Doubts about your experience

In addition to his recent incorporation into civilian life, the nominee by Biden has raised doubts by the fact that most of his experience as a high-ranking military man focuses in the Middle East, although he has held minor positions in Europe.

Antony Blinken, then the US Deputy National Security Adviser, during a press conference at the White House in 2013.

At a time when the Pentagon thinks more and more about relations with China, Russia And in new challenges such as the COVID-19 pandemic or the climate crisis, some experts, mostly Republicans, have expressed concern about Austin’s profile.

Perhaps that is why both Biden and Austin made “rebuilding” of traditional alliances Americans in Europe, Asia and the Pacific, not to mention the Middle East.

But Austin’s experience as head of Central Command, in charge of Middle East operations, would certainly be helpful in deciding what to do next. countries where the United States still has troops deployed, such as Afghanistan and Iraq.

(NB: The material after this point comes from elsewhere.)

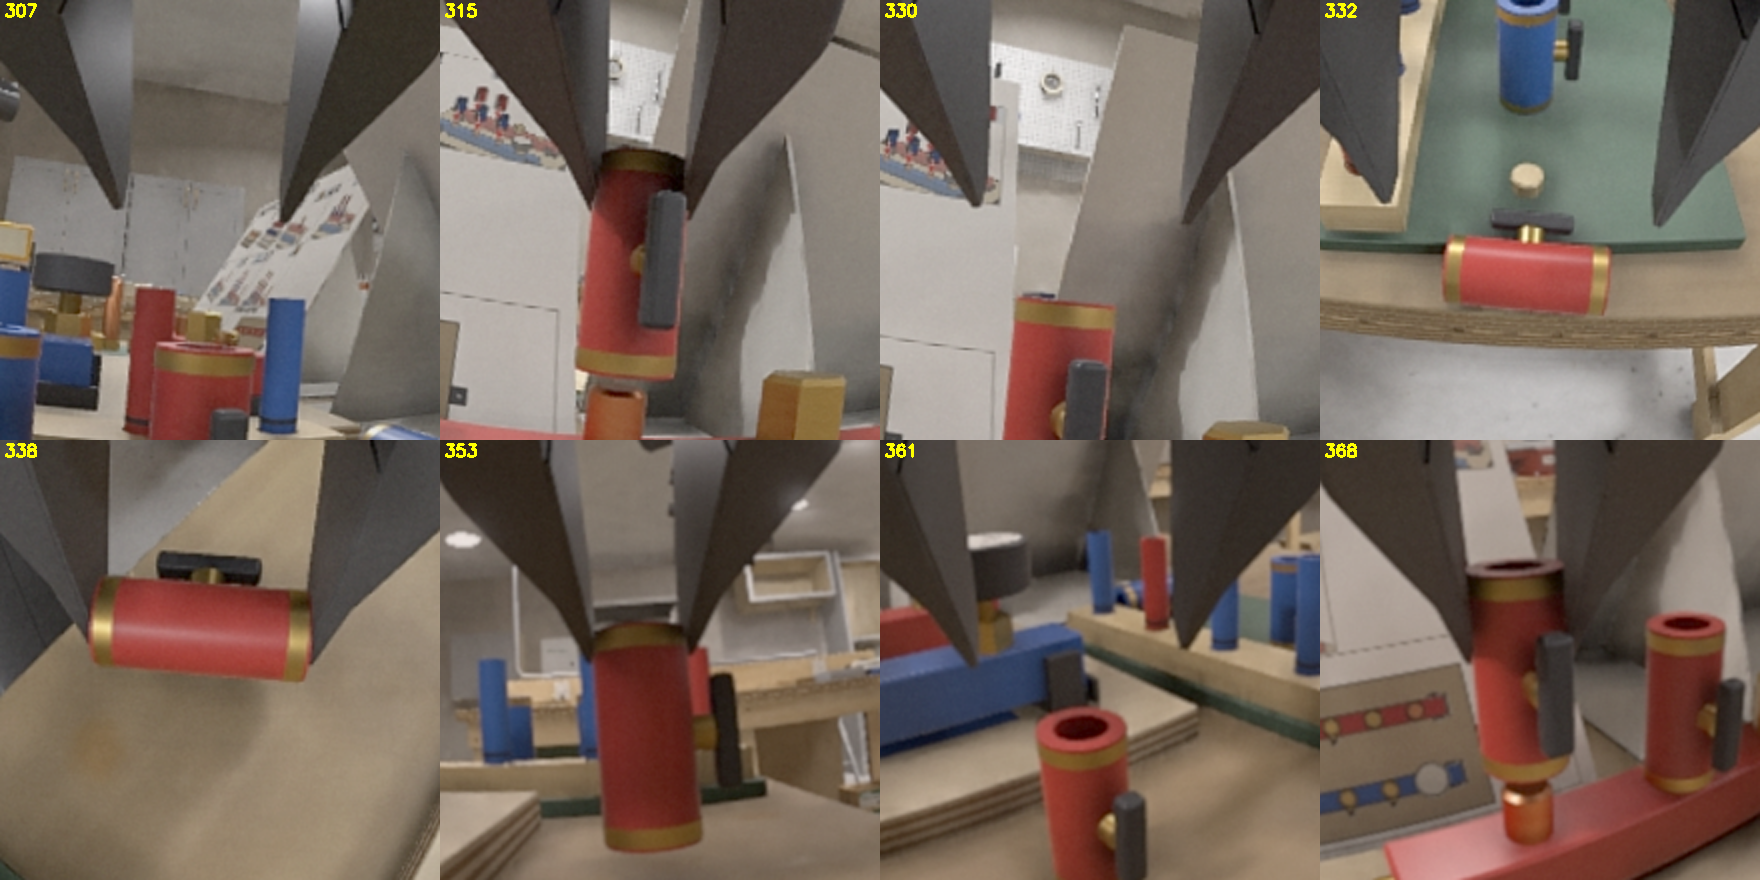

Against the “eternal wars”

“We have to end the eternal wars, and make sure that the use of force is the last tool we can turn to, “Biden stressed.

When Biden comes to power in January – and if Trump follows through on his withdrawal plans – there will hardly be any 2,500 US troops in Afghanistan and 2,500 more in Iraq, and the new president will have to decide how he manages that smaller contingent.

According to the newspaper The Washington Post, the main reason Biden has chosen Austin is the tendency of that retired general to implement orders rather than trying to impose your own priorities.

That profile would make way for a greater power of the White House, and other members of Biden’s team such as his national security adviser Jake Sullivan and his nominee as secretary of state, Antony Blinken, to design defense policy and next steps in countries like Afghanistan.